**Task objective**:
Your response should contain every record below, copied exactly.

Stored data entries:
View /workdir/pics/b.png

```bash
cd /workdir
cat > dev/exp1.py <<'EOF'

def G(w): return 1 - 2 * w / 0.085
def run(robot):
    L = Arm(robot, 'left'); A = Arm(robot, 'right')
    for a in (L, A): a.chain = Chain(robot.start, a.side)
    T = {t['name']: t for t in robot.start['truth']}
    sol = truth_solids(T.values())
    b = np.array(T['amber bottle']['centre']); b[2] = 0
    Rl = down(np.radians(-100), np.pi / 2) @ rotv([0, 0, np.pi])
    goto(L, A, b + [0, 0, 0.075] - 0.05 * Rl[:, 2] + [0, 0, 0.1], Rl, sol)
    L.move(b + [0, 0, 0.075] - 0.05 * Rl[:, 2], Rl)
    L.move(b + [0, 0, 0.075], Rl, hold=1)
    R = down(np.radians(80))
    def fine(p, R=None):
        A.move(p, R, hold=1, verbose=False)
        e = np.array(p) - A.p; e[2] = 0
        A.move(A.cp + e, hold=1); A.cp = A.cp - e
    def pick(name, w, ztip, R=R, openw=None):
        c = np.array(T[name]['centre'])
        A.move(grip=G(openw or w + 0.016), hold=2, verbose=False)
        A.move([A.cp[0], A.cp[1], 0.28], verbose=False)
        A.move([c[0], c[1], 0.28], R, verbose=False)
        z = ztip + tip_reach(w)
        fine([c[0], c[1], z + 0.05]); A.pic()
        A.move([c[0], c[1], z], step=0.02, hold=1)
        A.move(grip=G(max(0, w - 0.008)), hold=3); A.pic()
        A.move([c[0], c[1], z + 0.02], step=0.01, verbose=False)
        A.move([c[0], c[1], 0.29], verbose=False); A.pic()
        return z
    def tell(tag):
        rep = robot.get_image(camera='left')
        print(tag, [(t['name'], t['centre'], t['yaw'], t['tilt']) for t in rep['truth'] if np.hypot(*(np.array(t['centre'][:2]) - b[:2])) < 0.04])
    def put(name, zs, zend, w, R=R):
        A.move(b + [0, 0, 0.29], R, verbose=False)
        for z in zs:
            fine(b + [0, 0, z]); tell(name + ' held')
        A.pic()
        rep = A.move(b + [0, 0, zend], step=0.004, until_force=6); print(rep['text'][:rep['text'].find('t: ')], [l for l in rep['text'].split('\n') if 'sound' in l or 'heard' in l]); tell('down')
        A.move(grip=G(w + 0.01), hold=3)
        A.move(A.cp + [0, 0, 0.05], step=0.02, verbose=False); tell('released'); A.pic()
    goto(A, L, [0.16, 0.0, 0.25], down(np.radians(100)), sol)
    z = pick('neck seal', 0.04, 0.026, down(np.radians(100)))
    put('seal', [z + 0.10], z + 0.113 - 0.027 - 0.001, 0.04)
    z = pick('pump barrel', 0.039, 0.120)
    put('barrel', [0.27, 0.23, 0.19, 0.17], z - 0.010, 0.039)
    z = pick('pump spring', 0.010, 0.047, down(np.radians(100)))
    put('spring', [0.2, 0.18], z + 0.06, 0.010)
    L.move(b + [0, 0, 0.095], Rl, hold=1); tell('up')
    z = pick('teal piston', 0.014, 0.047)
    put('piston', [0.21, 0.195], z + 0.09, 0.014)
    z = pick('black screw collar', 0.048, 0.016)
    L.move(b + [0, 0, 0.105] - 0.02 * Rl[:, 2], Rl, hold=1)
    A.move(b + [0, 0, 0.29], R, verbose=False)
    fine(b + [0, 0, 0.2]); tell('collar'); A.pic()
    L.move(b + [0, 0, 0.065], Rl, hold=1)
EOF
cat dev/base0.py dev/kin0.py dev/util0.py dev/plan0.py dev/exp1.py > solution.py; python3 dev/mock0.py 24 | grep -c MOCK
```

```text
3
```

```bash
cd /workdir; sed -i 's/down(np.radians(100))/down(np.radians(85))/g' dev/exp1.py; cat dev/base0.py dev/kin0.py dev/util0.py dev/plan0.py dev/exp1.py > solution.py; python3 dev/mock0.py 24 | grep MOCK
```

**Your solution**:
View /workdir/pics/b.png

```bash
cd /workdir
cat > dev/exp1.py <<'EOF'

def G(w): return 1 - 2 * w / 0.085
def run(robot):
    L = Arm(robot, 'left'); A = Arm(robot, 'right')
    for a in (L, A): a.chain = Chain(robot.start, a.side)
    T = {t['name']: t for t in robot.start['truth']}
    sol = truth_solids(T.values())
    b = np.array(T['amber bottle']['centre']); b[2] = 0
    Rl = down(np.radians(-100), np.pi / 2) @ rotv([0, 0, np.pi])
    goto(L, A, b + [0, 0, 0.075] - 0.05 * Rl[:, 2] + [0, 0, 0.1], Rl, sol)
    L.move(b + [0, 0, 0.075] - 0.05 * Rl[:, 2], Rl)
    L.move(b + [0, 0, 0.075], Rl, hold=1)
    R = down(np.radians(80))
    def fine(p, R=None):
        A.move(p, R, hold=1, verbose=False)
        e = np.array(p) - A.p; e[2] = 0
        A.move(A.cp + e, hold=1); A.cp = A.cp - e
    def pick(name, w, ztip, R=R, openw=None):
        c = np.array(T[name]['centre'])
        A.move(grip=G(openw or w + 0.016), hold=2, verbose=False)
        A.move([A.cp[0], A.cp[1], 0.28], verbose=False)
        A.move([c[0], c[1], 0.28], R, verbose=False)
        z = ztip + tip_reach(w)
        fine([c[0], c[1], z + 0.05]); A.pic()
        A.move([c[0], c[1], z], step=0.02, hold=1)
        A.move(grip=G(max(0, w - 0.008)), hold=3); A.pic()
        A.move([c[0], c[1], z + 0.02], step=0.01, verbose=False)
        A.move([c[0], c[1], 0.29], verbose=False); A.pic()
        return z
    def tell(tag):
        rep = robot.get_image(camera='left')
        print(tag, [(t['name'], t['centre'], t['yaw'], t['tilt']) for t in rep['truth'] if np.hypot(*(np.array(t['centre'][:2]) - b[:2])) < 0.04])
    def put(name, zs, zend, w, R=R):
        A.move(b + [0, 0, 0.29], R, verbose=False)
        for z in zs:
            fine(b + [0, 0, z]); tell(name + ' held')
        A.pic()
        rep = A.move(b + [0, 0, zend], step=0.004, until_force=6); print(rep['text'][:rep['text'].find('t: ')], [l for l in rep['text'].split('\n') if 'sound' in l or 'heard' in l]); tell('down')
        A.move(grip=G(w + 0.01), hold=3)
        A.move(A.cp + [0, 0, 0.05], step=0.02, verbose=False); tell('released'); A.pic()
    goto(A, L, [0.16, 0.0, 0.25], down(np.radians(100)), sol)
    z = pick('neck seal', 0.04, 0.026, down(np.radians(100)))
    put('seal', [z + 0.10], z + 0.113 - 0.027 - 0.001, 0.04)
    z = pick('pump barrel', 0.039, 0.120)
    put('barrel', [0.27, 0.23, 0.19, 0.17], z - 0.010, 0.039)
    z = pick('pump spring', 0.010, 0.047, down(np.radians(100)))
    put('spring', [0.2, 0.18], z + 0.06, 0.010)
    L.move(b + [0, 0, 0.095], Rl, hold=1); tell('up')
    z = pick('teal piston', 0.014, 0.047)
    put('piston', [0.21, 0.195], z + 0.09, 0.014)
    z = pick('black screw collar', 0.048, 0.016)
    L.move(b + [0, 0, 0.105] - 0.02 * Rl[:, 2], Rl, hold=1)
    A.move(b + [0, 0, 0.29], R, verbose=False)
    fine(b + [0, 0, 0.2]); tell('collar'); A.pic()
    L.move(b + [0, 0, 0.065], Rl, hold=1)
EOF
cat dev/base0.py dev/kin0.py dev/util0.py dev/plan0.py dev/exp1.py > solution.py; python3 dev/mock0.py 24 | grep -c MOCK
```

```text
3
```

```bash
cd /workdir; sed -i 's/down(np.radians(100))/down(np.radians(85))/g' dev/exp1.py; cat dev/base0.py dev/kin0.py dev/util0.py dev/plan0.py dev/exp1.py > solution.py; python3 dev/mock0.py 24 | grep MOCK
```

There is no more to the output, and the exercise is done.